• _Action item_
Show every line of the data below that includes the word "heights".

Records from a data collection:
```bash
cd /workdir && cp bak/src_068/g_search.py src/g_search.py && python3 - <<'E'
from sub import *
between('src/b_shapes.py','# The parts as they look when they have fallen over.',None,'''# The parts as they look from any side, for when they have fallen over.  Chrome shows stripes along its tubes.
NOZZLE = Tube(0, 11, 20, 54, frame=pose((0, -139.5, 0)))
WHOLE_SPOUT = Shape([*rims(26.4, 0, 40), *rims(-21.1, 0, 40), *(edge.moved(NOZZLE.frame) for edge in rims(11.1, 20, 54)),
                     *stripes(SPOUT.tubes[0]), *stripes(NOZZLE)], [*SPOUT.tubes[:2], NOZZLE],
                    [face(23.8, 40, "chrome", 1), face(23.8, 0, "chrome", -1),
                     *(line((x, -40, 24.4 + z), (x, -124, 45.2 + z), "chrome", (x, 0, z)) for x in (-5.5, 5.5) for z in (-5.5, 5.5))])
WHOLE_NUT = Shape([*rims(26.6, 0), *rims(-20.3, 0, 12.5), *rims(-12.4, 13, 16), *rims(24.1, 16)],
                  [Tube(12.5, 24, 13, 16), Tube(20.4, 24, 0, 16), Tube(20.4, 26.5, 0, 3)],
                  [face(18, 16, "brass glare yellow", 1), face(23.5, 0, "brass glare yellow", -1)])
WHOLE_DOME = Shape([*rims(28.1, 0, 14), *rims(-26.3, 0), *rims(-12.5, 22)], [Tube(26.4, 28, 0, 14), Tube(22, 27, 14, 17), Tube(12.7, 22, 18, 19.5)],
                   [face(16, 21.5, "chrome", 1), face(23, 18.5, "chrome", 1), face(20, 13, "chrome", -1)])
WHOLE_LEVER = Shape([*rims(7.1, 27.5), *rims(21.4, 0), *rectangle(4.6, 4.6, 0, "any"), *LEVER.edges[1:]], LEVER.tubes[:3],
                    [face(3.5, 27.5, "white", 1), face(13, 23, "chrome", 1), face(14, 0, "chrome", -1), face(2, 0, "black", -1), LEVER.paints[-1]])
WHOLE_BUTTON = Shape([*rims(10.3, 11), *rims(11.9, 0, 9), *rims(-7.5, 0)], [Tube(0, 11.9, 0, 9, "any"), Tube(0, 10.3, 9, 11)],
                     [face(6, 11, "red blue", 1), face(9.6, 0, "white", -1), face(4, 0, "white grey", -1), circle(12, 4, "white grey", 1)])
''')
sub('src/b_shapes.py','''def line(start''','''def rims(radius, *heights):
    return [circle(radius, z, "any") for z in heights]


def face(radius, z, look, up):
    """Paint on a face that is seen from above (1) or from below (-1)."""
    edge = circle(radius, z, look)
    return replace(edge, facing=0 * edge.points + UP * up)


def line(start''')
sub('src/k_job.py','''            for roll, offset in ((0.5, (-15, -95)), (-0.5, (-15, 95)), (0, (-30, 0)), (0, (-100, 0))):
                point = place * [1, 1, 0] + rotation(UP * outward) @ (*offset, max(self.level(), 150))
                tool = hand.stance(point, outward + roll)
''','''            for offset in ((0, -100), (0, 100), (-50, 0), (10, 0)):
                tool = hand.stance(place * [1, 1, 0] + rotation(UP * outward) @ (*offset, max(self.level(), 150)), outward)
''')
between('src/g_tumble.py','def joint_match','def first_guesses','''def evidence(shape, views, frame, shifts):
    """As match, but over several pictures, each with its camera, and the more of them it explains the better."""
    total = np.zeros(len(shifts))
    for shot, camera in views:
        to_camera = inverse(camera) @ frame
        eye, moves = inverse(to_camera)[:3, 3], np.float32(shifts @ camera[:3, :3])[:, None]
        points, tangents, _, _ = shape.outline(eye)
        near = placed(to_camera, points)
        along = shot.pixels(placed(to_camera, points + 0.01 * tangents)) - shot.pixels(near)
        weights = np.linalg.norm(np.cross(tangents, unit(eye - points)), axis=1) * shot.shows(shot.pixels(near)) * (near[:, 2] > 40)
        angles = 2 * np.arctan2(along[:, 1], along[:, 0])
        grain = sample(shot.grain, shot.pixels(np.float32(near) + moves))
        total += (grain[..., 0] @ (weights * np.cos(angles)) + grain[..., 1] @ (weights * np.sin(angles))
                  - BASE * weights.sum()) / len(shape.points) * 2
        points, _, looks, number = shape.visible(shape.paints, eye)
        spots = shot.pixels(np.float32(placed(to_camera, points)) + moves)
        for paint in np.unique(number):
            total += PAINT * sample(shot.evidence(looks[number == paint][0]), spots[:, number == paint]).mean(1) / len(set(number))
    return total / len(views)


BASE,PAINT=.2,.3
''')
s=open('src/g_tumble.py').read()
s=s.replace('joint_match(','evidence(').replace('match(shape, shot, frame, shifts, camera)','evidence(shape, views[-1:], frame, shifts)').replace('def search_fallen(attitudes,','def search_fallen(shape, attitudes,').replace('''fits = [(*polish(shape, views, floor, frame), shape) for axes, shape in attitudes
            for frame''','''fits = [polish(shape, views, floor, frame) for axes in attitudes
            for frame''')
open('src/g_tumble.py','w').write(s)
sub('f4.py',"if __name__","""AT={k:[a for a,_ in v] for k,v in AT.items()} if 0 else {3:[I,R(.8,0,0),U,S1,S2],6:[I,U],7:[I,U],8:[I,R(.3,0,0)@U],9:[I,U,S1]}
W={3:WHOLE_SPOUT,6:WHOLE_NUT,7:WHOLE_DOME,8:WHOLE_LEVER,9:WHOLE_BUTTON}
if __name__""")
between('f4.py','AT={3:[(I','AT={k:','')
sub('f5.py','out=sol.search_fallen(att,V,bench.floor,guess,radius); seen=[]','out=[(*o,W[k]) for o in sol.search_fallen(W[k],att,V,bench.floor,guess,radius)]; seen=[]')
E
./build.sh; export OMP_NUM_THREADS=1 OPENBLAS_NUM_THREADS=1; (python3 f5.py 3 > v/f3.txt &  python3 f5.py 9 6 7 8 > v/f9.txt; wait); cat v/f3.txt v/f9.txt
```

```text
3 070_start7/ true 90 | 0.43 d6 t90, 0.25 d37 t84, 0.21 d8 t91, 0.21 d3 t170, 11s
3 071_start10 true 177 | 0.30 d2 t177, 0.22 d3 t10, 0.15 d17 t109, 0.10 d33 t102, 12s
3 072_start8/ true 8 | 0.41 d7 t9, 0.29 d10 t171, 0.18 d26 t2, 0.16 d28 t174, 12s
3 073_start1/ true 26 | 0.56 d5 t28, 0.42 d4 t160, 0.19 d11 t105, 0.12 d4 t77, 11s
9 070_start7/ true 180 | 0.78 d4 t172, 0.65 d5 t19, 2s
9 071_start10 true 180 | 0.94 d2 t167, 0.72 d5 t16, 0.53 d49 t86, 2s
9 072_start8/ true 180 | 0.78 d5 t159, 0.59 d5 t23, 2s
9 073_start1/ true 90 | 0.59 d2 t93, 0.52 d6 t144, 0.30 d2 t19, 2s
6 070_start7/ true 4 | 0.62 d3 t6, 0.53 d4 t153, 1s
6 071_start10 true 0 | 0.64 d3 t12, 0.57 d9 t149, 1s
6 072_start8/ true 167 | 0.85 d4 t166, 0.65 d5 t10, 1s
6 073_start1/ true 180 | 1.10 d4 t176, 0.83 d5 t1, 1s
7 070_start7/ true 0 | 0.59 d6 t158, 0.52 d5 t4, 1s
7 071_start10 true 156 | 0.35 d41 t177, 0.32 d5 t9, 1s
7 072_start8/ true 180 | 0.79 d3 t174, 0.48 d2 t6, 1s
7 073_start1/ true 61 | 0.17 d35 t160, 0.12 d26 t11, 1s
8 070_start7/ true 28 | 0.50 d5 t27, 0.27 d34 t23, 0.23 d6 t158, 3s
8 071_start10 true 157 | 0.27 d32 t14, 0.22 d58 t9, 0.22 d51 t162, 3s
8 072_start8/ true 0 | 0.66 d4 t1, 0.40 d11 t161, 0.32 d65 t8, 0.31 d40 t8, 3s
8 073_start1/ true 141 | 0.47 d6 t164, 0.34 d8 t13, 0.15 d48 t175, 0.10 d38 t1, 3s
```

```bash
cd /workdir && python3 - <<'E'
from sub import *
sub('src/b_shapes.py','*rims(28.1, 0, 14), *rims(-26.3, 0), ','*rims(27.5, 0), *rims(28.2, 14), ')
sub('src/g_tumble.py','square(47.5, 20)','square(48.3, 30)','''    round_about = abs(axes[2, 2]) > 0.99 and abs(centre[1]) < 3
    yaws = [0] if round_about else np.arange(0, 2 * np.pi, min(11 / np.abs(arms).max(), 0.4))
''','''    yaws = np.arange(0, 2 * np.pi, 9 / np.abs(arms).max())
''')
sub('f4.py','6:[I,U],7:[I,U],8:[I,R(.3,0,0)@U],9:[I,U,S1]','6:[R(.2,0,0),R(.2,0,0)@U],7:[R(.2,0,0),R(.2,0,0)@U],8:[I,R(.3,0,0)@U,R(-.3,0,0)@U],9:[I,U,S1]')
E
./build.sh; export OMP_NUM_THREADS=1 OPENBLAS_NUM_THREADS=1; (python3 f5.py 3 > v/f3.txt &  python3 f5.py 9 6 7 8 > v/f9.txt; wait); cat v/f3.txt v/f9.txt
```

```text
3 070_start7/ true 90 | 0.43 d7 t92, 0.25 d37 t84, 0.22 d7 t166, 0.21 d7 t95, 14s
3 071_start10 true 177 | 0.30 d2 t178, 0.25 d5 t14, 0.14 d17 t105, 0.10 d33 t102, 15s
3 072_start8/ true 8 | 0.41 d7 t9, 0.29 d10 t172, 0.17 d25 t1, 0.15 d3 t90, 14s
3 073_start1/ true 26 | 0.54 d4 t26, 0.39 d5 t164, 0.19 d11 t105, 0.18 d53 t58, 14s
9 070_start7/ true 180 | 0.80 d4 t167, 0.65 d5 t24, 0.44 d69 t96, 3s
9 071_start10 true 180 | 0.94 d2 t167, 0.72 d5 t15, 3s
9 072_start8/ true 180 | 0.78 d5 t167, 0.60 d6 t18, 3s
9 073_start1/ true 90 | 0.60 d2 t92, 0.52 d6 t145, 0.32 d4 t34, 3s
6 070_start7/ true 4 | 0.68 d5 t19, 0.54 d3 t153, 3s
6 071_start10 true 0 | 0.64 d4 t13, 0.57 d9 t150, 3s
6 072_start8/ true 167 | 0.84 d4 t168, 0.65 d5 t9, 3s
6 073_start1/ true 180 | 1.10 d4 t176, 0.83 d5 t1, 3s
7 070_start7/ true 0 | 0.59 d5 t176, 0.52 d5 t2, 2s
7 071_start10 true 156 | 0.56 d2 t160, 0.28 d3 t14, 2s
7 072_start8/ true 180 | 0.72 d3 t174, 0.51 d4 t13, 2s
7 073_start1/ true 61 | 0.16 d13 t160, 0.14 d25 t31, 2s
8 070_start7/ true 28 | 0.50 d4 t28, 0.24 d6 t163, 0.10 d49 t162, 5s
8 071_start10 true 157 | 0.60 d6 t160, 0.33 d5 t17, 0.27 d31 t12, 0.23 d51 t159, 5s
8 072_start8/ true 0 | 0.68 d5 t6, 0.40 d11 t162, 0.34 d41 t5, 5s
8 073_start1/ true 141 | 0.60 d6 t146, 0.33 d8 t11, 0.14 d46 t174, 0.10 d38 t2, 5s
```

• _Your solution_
sub('src/b_shapes.py','''def line(start''','''def rims(radius, *heights):
    return [circle(radius, z, "any") for z in heights]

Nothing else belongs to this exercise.